Australian Government report: Rebuilding Employment Services
A parliamentary inquiry into the employment services system which commenced on 2 August 2022 has released its final report today, recommending major reform:
“The significant and numerous issues identified in this inquiry simply cannot be addressed by mere tweaks to policies and programs. They demand wholesale, large-scale reform in the coming months and years to fundamentally rebuild the Australian system.”
Social enterprise has been called out as one part of the solution:
“Successful reform will require genuine partnerships between government, employers, service partners and communities, informed by the lived experience of unemployed people and service users. That does not necessarily mean consensus and not everything can or should be co-designed. Government needs to lead and take bold decisions and set parameters and culture for reform within which co-design, experiments and trials can occur. To be clear, the Committee’s firm view is that rebuilding a public sector core to the system is a question of how, not if. Not everything should be subject to trials—major decisions need to be made with government leadership.

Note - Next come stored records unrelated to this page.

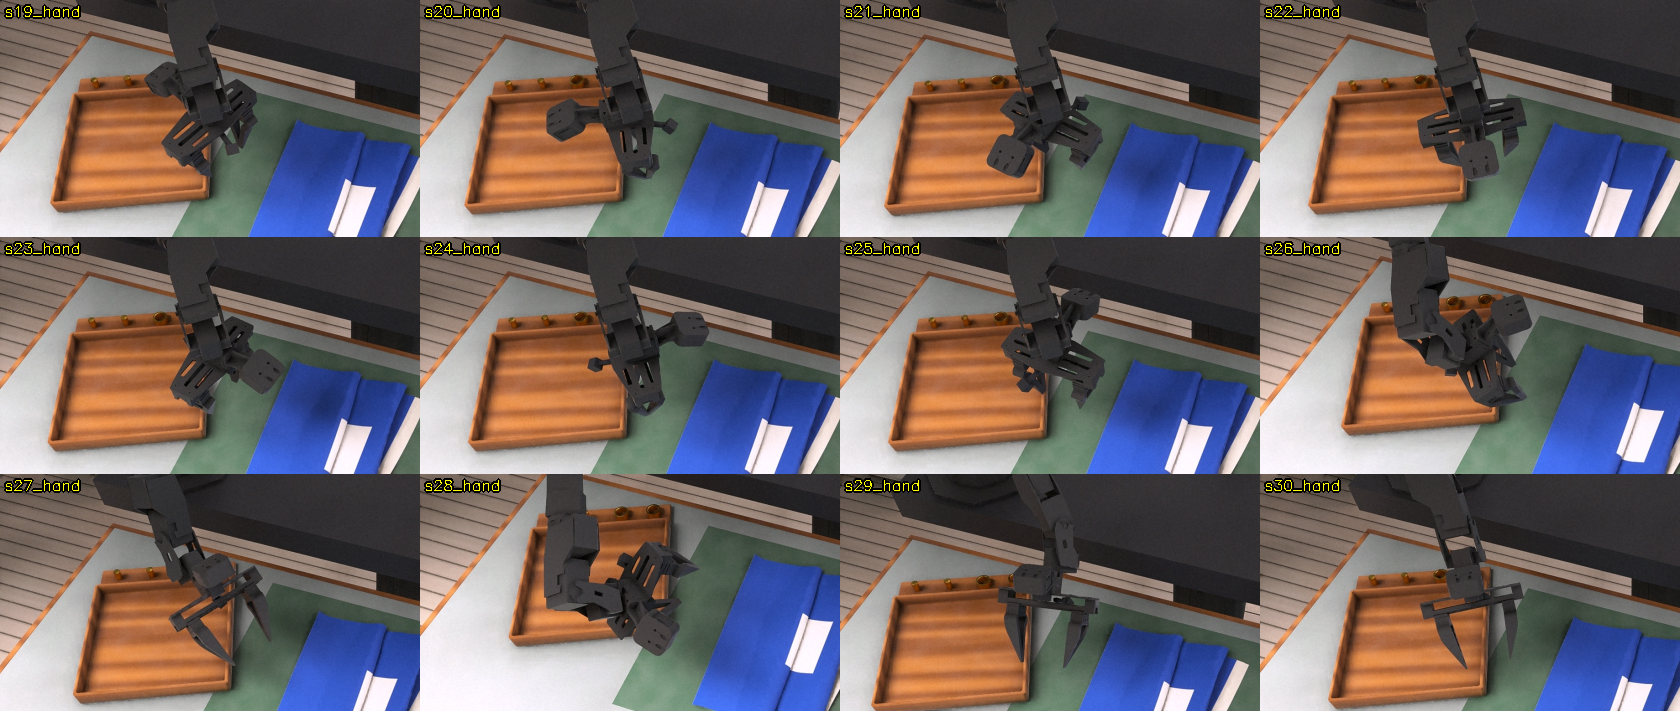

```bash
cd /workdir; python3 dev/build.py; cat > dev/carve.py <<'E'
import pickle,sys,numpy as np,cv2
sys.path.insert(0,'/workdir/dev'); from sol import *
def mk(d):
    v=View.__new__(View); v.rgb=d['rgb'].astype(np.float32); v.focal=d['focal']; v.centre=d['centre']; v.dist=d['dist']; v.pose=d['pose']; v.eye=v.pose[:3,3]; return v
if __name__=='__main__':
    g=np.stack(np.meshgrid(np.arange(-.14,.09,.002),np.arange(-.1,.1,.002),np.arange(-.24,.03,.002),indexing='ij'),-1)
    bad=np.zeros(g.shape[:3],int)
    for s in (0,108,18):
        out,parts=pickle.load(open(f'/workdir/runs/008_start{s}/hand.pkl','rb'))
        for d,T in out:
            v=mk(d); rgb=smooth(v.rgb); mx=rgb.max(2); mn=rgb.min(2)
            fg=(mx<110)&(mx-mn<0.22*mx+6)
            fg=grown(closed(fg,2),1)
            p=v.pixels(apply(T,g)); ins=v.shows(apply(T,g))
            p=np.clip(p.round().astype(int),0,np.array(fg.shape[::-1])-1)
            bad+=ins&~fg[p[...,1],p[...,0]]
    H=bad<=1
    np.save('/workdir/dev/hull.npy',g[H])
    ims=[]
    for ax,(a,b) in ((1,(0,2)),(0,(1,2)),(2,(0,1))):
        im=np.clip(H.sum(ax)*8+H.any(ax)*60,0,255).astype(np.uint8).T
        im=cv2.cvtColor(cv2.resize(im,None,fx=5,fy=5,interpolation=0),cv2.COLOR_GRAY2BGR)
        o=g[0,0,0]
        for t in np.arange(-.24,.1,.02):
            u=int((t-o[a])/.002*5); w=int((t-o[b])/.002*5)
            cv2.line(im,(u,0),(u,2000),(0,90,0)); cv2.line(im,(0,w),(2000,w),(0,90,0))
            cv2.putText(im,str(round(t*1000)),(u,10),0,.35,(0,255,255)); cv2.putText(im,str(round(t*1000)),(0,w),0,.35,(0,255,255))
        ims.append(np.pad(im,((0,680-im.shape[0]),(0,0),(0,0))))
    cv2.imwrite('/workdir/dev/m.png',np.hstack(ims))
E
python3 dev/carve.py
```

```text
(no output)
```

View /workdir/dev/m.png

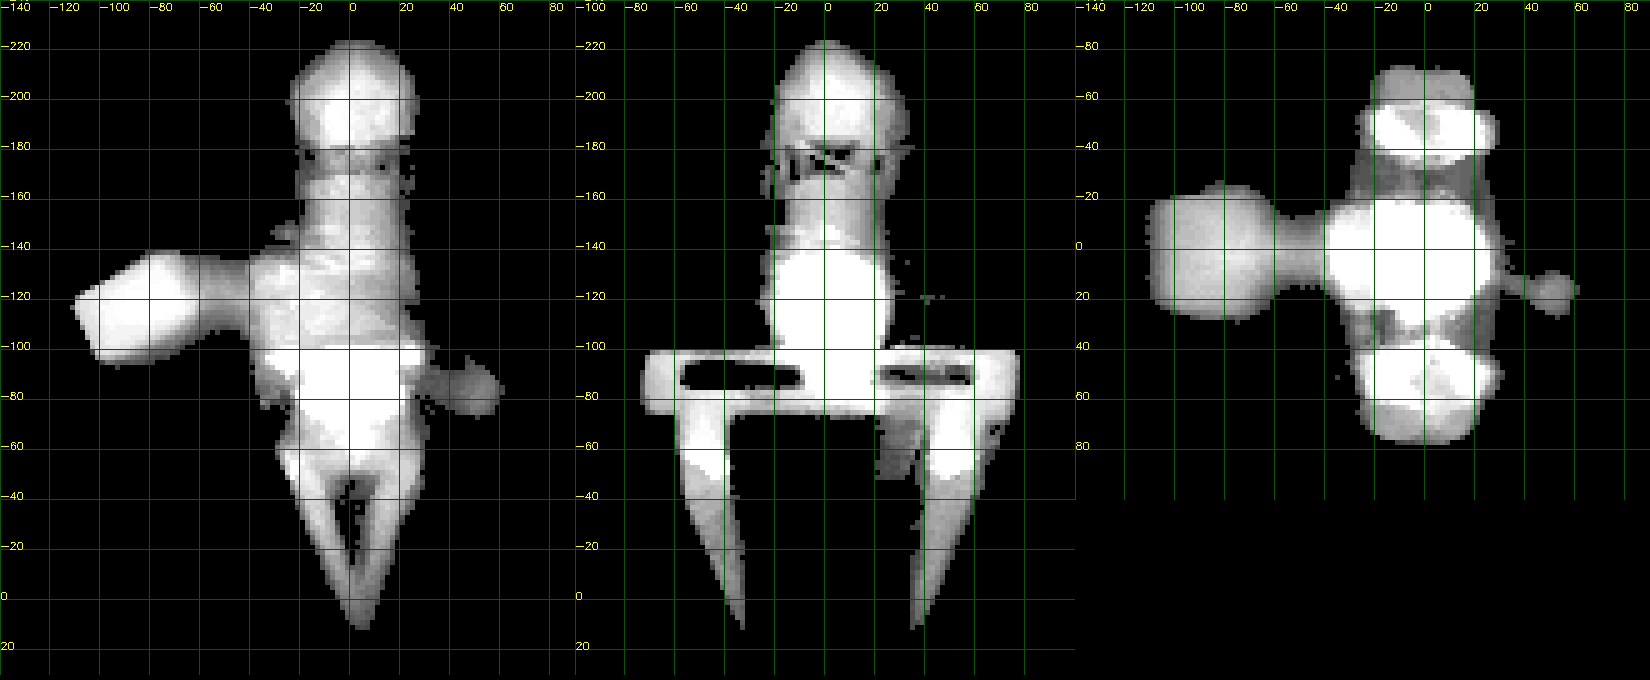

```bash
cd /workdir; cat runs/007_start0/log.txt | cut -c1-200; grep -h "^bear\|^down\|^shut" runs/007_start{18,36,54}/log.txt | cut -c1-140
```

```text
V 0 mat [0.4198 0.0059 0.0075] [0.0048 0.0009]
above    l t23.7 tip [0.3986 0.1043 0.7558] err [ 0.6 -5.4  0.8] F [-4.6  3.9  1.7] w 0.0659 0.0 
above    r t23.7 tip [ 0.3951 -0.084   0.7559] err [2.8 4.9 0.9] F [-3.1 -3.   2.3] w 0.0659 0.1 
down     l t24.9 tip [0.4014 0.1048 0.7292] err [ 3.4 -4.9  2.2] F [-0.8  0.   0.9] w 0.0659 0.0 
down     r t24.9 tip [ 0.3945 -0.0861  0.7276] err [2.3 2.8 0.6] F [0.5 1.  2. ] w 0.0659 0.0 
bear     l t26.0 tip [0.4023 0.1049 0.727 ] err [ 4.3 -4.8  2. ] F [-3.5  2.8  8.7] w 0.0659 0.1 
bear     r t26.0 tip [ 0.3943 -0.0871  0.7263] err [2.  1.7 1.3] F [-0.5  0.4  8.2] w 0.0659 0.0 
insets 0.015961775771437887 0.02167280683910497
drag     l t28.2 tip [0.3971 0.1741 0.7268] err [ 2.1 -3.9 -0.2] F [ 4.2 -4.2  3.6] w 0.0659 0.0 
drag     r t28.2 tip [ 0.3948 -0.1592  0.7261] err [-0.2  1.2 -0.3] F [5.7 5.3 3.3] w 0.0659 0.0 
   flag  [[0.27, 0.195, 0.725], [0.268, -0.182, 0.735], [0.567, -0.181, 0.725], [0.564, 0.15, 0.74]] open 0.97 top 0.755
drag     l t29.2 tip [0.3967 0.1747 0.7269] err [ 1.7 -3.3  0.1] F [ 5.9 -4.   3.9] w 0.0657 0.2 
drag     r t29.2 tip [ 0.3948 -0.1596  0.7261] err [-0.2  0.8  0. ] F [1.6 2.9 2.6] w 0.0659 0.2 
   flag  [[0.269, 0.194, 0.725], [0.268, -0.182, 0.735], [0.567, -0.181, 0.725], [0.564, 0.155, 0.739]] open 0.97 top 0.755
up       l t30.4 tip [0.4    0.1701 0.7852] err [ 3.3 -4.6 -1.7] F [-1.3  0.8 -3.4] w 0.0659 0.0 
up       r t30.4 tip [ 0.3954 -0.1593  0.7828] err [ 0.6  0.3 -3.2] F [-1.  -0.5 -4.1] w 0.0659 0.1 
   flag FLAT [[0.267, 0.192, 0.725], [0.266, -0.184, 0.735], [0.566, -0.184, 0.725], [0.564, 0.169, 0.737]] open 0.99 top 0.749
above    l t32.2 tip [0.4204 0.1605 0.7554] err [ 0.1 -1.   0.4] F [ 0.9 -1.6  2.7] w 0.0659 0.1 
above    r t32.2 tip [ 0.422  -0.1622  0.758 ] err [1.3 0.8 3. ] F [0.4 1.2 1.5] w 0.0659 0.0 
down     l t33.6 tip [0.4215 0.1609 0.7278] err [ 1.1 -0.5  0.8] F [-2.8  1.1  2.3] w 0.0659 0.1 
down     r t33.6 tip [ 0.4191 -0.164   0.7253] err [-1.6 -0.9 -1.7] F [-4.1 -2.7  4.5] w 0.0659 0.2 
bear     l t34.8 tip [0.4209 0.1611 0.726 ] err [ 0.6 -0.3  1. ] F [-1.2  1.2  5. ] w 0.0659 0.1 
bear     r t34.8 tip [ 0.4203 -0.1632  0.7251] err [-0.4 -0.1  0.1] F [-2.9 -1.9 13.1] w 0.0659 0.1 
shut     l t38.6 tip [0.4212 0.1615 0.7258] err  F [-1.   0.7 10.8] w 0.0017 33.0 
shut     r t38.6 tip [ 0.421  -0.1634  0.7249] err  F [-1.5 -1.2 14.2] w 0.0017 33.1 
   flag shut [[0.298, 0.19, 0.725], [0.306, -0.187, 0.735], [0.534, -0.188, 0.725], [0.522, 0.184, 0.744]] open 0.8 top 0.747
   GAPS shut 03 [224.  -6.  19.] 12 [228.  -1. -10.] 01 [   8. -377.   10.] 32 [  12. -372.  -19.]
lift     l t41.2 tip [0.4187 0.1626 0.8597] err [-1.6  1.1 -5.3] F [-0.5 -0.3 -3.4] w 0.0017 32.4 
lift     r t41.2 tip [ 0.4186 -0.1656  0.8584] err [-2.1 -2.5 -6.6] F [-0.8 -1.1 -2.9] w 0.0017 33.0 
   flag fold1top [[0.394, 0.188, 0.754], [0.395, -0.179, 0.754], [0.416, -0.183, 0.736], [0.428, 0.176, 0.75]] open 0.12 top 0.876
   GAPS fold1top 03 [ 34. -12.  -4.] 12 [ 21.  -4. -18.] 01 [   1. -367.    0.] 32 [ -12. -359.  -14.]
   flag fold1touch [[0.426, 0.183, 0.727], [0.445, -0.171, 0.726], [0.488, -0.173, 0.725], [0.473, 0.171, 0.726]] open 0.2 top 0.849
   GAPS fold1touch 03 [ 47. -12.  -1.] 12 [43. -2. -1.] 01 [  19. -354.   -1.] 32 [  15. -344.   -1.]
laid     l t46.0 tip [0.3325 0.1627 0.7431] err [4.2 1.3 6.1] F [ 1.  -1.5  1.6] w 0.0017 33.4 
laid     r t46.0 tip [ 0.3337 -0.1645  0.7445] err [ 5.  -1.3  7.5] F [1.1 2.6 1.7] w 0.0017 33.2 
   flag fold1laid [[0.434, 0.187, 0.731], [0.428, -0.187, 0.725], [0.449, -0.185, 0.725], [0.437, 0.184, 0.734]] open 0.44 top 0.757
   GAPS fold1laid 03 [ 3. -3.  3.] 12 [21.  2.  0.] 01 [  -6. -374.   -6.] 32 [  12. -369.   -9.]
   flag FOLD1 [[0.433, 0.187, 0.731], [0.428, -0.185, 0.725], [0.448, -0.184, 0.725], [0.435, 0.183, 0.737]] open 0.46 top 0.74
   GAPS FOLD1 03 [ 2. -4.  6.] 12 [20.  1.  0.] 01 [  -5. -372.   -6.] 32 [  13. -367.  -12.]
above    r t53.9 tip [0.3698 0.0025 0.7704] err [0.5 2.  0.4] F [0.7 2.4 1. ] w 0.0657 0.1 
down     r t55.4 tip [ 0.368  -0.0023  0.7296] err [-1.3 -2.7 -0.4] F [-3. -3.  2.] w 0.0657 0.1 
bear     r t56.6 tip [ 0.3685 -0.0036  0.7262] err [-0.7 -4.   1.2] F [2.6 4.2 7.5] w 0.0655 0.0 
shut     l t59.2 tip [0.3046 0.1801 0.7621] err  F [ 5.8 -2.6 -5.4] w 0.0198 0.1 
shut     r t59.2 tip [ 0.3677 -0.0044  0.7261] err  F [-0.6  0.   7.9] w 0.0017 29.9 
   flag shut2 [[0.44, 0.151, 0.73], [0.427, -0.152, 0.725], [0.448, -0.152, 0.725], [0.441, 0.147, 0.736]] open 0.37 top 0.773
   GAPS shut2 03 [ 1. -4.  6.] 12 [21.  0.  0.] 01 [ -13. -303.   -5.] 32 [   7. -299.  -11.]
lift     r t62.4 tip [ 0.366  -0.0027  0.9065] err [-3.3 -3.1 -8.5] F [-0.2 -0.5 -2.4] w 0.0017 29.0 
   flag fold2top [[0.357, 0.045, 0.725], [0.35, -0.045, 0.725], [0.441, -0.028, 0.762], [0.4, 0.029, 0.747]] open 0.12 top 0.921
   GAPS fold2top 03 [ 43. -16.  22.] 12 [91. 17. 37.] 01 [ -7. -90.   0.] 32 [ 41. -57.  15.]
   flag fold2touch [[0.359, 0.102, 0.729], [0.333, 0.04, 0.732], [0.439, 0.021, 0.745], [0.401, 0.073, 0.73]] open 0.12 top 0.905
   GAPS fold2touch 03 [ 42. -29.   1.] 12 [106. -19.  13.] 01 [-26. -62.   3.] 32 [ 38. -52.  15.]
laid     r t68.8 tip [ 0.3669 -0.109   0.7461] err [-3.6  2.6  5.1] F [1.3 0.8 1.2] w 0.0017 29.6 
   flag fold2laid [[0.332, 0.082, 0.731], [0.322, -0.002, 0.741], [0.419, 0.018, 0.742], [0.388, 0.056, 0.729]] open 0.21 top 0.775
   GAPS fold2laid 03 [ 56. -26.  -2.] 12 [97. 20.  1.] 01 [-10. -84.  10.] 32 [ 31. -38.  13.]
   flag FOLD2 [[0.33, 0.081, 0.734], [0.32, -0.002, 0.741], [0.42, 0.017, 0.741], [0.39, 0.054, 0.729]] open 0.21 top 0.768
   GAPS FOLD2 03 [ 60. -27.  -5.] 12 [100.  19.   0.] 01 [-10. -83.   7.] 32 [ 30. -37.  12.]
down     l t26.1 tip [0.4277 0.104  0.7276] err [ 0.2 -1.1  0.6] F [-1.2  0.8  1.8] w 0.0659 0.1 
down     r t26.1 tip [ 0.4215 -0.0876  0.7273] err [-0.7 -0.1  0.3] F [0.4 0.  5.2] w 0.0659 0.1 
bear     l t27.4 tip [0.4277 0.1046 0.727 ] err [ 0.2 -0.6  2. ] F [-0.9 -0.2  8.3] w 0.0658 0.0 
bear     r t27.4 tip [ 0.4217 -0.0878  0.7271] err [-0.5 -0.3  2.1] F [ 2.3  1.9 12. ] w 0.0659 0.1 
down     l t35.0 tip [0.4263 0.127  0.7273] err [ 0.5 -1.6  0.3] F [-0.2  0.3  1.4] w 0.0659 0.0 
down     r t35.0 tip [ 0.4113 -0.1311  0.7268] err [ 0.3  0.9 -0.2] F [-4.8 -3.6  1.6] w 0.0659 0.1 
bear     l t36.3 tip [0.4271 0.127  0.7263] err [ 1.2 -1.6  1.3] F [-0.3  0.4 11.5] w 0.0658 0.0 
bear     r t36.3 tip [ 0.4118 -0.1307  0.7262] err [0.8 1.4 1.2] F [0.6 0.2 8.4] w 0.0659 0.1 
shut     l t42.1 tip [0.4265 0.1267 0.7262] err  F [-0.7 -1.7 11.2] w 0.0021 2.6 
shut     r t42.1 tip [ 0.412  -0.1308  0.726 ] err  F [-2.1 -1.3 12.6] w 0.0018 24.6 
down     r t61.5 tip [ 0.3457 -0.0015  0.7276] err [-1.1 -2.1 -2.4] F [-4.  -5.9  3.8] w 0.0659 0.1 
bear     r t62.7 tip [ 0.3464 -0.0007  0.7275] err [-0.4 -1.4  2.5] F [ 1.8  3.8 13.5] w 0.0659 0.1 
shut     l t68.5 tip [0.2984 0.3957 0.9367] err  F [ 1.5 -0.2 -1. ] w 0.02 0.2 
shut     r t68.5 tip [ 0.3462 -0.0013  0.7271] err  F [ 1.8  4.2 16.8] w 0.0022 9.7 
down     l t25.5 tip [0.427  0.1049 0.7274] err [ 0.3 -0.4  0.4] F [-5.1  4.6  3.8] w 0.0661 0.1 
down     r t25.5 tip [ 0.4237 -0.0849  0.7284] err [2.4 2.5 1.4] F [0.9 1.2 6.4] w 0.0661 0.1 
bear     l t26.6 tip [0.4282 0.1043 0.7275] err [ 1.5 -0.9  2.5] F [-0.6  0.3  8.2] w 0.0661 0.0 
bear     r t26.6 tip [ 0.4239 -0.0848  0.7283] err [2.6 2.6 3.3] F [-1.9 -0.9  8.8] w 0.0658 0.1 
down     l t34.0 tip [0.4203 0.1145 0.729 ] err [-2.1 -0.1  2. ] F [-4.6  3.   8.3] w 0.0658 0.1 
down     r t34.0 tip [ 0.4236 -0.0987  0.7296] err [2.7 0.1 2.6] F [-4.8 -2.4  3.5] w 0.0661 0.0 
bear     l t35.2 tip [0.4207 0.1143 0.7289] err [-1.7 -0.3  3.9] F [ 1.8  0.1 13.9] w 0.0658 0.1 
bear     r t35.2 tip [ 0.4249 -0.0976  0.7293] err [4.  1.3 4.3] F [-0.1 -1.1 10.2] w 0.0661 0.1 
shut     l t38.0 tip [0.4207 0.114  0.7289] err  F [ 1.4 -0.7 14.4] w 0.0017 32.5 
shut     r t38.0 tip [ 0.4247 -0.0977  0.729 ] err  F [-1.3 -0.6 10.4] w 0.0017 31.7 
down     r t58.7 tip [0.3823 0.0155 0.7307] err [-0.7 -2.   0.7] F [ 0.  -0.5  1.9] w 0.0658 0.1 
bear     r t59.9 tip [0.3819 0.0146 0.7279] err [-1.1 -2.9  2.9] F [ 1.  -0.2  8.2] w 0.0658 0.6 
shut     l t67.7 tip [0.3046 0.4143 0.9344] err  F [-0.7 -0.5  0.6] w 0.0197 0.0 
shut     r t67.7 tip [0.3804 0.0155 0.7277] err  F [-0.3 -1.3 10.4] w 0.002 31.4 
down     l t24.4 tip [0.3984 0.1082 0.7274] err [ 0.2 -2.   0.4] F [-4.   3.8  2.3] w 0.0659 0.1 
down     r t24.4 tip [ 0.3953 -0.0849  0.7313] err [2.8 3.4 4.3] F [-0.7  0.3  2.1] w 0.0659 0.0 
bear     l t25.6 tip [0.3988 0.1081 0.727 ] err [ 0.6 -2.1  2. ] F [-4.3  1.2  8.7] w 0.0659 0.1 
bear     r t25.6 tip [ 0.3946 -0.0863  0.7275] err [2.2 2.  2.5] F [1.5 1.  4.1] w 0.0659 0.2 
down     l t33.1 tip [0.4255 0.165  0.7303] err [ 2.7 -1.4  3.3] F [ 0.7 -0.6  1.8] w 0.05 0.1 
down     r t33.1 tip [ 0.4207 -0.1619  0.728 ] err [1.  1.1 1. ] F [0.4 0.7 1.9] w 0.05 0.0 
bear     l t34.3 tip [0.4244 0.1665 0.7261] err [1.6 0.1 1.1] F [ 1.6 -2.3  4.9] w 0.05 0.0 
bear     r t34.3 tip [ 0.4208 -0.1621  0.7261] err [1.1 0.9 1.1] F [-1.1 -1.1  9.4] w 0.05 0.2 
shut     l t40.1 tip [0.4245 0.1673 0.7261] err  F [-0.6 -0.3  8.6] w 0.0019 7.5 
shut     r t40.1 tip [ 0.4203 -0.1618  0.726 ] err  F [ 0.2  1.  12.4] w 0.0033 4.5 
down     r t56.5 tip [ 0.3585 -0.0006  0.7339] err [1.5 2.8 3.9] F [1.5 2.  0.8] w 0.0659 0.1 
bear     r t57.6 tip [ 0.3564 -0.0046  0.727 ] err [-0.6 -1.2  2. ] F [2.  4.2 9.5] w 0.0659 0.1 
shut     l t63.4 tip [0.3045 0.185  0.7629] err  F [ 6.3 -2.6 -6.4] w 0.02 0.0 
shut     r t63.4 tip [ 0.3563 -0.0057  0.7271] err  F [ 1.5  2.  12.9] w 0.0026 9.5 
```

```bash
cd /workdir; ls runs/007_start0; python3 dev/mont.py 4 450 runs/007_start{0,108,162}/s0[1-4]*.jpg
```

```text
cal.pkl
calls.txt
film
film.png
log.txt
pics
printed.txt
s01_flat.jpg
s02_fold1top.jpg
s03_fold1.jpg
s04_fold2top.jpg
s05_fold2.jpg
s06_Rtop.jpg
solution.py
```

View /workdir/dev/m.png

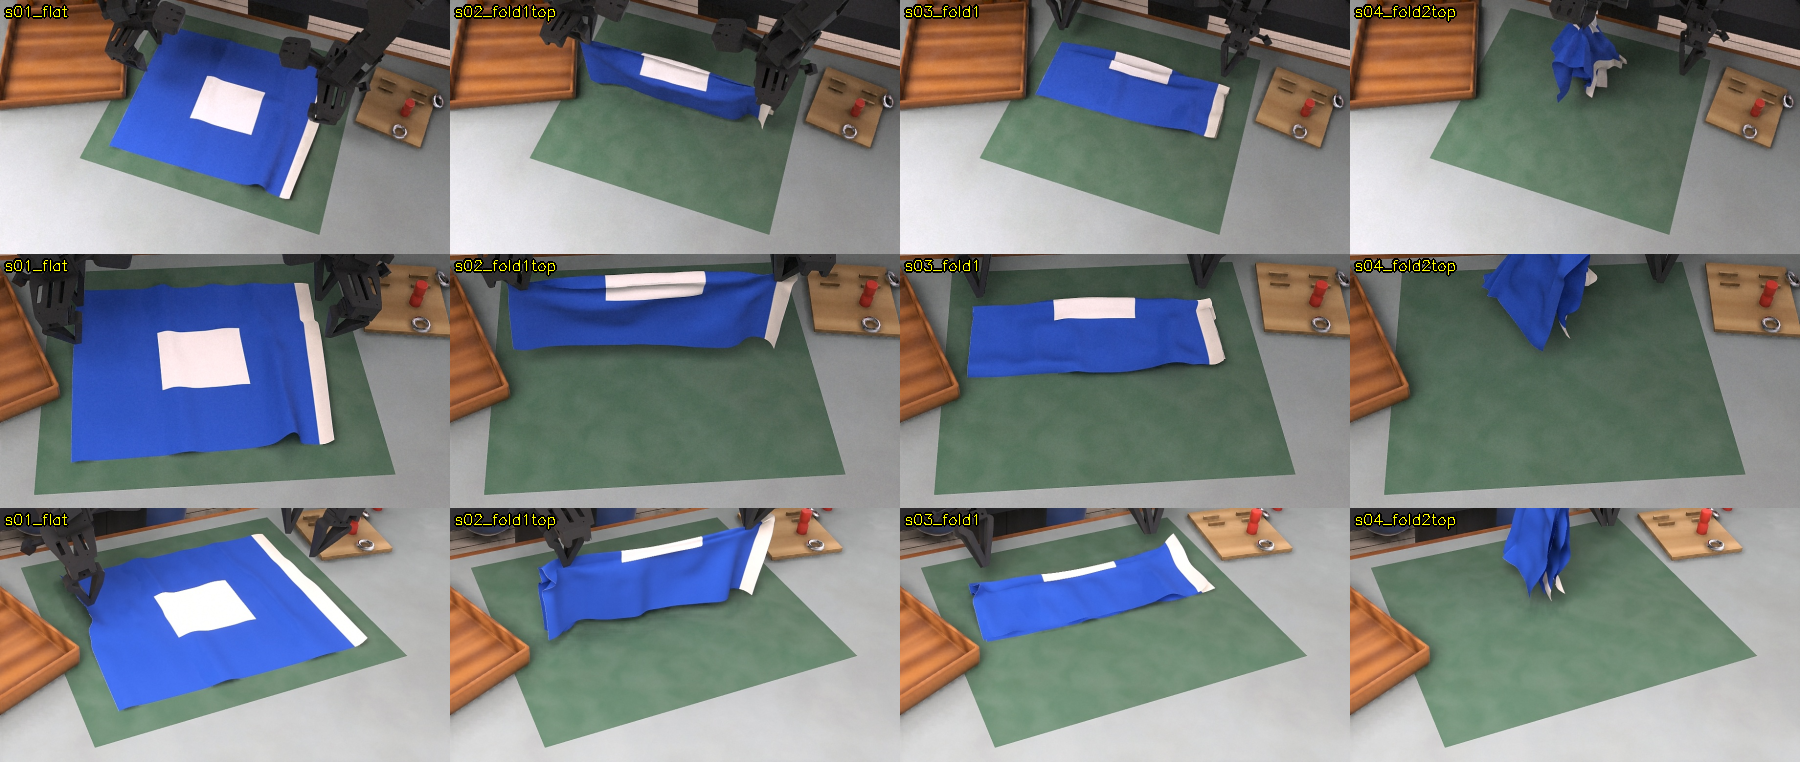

Significant funding can be repurposed, and efficiencies gained, achieving better value for money from current investment. However, government should not be scared to make targeted investments to get long-term unemployed people back into work. Australia spends more than the OECD average on the operating core of the system, but only half the OECD average overall as we underinvest in things like paid work experience, effective wage subsidies, active labour market programs and social enterprises.”
We look forward to seeing how the reforms unfold and bringing the incredible work that Work Integrated Social Enterprises (WISEs) do to the fore, to train, support and employ people who would otherwise be locked out of the labour market in a way that builds their confidence, connections and skills.